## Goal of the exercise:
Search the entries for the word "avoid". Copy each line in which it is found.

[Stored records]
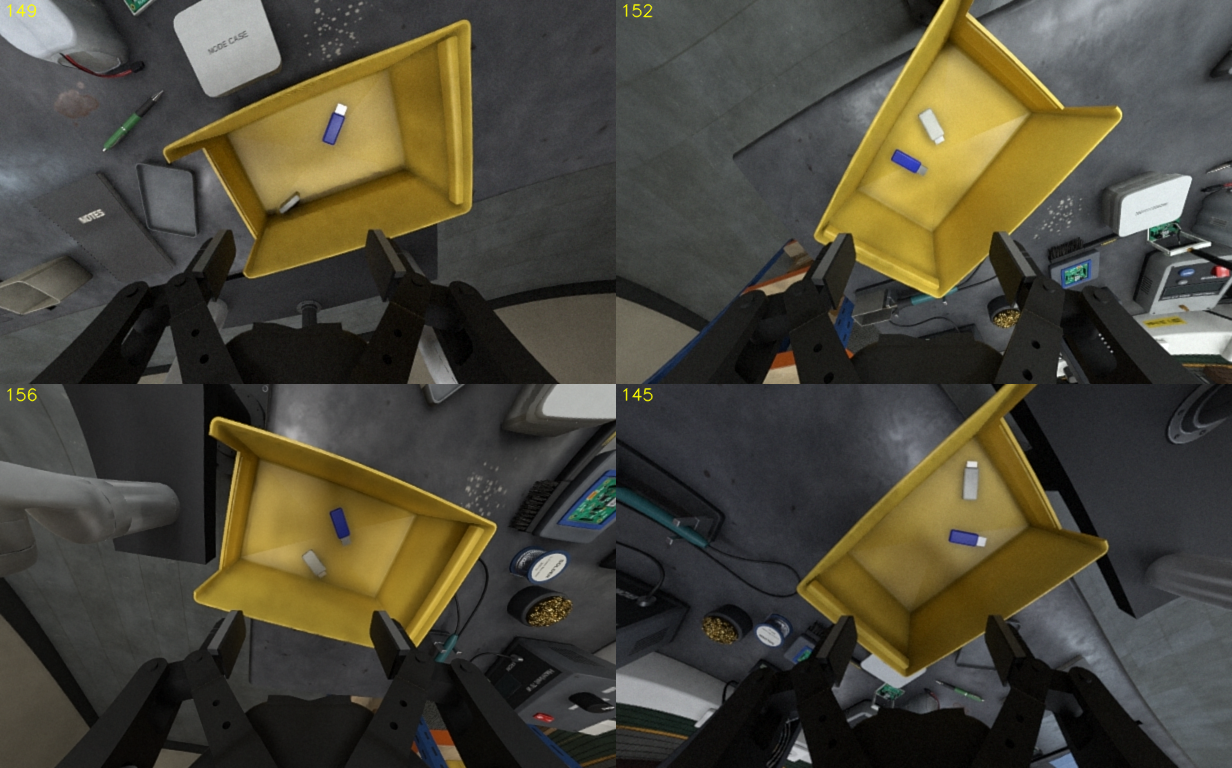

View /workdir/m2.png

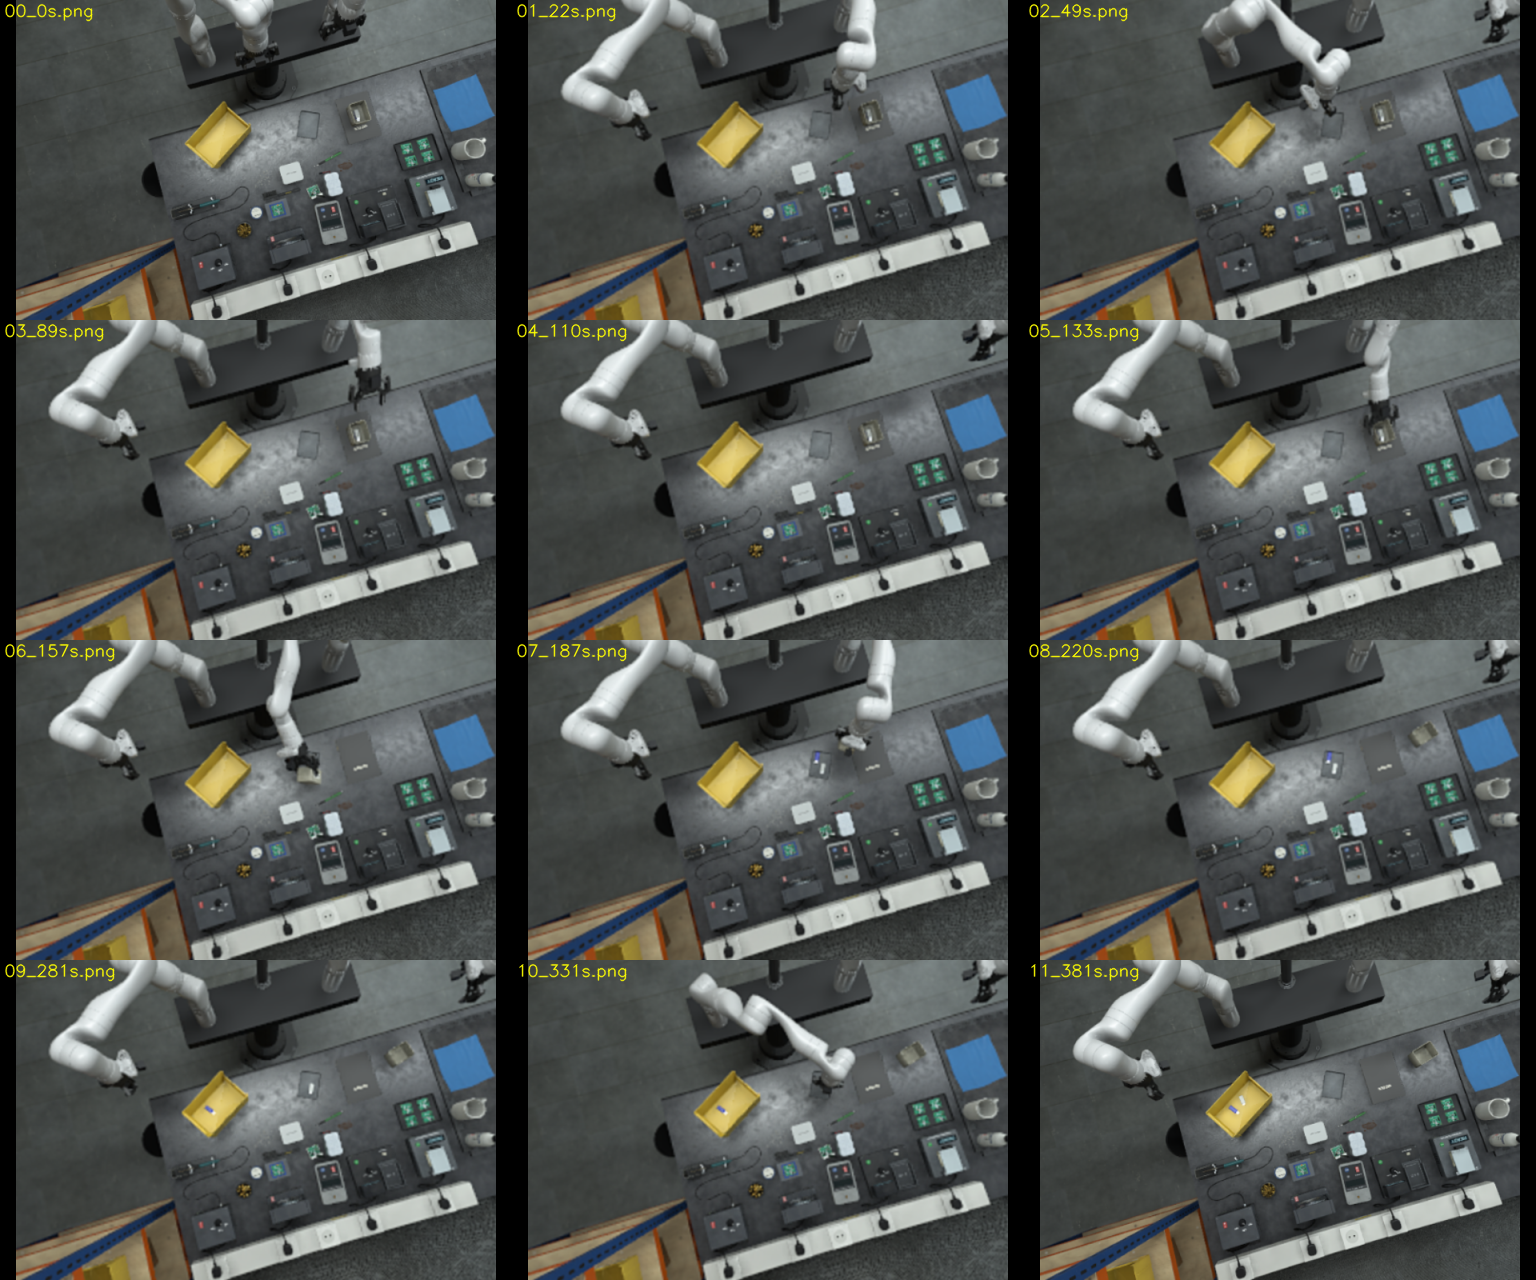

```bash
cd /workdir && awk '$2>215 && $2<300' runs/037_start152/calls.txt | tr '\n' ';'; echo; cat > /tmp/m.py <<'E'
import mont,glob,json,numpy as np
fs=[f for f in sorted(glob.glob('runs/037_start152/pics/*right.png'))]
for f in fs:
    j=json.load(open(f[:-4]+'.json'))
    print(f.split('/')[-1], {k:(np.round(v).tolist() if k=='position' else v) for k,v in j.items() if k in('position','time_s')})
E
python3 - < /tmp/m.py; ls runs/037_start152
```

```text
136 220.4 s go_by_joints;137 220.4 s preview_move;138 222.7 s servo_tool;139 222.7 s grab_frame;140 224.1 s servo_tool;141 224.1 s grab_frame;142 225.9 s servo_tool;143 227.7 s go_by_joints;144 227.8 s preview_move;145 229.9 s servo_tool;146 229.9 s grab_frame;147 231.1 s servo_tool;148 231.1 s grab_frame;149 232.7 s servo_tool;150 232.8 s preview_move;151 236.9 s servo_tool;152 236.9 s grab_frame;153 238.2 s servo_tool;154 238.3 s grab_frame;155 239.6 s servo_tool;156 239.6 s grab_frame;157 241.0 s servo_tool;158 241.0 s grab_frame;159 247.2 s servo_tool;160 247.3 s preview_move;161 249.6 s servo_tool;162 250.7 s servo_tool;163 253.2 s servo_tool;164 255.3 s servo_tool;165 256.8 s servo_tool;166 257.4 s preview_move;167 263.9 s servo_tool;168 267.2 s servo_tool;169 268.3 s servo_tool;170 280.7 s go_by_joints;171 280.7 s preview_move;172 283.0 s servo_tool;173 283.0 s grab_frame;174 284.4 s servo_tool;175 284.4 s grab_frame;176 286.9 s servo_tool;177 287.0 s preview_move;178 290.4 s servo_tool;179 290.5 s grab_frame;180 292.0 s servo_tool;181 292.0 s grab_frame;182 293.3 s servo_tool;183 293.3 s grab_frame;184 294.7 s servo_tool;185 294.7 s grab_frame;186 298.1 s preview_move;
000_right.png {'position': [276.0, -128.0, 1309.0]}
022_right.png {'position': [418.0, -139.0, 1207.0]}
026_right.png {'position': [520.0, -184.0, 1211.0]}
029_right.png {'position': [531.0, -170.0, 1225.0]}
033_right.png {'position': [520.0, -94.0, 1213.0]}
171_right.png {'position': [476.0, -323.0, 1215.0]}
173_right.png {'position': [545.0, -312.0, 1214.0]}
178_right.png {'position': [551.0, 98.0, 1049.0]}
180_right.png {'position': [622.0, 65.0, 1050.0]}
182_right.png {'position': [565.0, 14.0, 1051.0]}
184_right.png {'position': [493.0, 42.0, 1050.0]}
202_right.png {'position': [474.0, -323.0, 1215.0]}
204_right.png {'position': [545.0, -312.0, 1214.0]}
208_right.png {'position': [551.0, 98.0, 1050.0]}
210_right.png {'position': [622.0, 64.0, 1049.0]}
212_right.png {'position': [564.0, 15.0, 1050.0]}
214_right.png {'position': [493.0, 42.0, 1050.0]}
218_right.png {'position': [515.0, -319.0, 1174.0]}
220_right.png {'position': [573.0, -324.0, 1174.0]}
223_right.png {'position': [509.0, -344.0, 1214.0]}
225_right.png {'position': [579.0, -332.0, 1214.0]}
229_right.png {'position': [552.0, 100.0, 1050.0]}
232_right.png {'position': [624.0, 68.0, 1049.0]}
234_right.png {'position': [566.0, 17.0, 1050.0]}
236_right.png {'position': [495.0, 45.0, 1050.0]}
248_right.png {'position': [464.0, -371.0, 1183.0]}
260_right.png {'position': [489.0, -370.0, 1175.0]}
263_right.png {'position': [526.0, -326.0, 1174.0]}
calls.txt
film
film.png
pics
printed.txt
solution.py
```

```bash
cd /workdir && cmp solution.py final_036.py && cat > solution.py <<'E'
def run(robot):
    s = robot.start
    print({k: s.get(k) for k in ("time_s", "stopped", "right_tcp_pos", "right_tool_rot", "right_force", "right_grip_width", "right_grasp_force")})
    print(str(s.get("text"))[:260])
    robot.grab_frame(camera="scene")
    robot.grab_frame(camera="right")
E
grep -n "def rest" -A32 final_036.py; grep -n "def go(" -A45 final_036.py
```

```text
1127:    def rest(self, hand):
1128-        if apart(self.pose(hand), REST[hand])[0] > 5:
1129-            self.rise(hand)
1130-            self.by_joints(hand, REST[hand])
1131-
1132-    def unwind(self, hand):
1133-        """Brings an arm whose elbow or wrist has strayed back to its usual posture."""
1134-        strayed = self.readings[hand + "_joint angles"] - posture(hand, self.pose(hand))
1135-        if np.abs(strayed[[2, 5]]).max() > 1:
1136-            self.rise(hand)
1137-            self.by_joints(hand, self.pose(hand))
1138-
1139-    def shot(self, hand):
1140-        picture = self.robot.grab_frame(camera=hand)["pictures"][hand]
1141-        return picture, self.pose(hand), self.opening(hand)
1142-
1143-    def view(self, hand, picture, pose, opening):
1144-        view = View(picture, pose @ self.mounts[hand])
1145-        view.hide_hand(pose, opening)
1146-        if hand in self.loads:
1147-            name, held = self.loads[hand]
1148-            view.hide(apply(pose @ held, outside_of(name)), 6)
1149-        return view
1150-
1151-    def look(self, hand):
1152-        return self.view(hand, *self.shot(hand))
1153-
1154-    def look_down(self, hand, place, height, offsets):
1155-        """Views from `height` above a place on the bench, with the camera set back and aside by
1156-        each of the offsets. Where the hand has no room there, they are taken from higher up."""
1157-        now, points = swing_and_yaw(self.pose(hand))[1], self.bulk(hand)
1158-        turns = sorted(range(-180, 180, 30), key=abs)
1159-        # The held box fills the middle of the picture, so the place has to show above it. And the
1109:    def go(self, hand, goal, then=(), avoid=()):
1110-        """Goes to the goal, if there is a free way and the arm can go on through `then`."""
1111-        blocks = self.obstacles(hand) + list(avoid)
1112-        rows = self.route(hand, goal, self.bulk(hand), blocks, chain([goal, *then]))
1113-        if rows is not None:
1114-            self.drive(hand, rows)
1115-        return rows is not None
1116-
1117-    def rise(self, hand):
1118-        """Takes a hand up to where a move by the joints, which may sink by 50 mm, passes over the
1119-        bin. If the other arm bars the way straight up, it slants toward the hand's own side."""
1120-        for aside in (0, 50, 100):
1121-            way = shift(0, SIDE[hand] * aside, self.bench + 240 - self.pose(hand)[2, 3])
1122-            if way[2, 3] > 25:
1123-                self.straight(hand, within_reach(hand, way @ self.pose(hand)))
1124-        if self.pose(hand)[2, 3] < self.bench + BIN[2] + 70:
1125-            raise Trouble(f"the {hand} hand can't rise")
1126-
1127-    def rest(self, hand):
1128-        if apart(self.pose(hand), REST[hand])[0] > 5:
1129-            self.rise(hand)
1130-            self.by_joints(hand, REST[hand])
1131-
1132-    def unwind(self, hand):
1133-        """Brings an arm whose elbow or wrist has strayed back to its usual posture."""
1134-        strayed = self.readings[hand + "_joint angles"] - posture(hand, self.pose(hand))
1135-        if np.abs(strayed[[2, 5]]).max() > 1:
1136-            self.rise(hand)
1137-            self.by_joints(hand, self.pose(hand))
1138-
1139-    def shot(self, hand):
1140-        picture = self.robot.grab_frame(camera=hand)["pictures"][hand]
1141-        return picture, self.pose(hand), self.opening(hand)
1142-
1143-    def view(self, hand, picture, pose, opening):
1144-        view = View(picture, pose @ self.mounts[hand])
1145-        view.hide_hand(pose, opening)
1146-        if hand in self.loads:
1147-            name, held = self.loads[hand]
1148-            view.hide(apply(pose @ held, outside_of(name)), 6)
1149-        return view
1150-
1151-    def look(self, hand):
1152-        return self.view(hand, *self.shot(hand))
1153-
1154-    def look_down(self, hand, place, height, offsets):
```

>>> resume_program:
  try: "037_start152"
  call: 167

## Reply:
1109:    def go(self, hand, goal, then=(), avoid=()):
1111-        blocks = self.obstacles(hand) + list(avoid)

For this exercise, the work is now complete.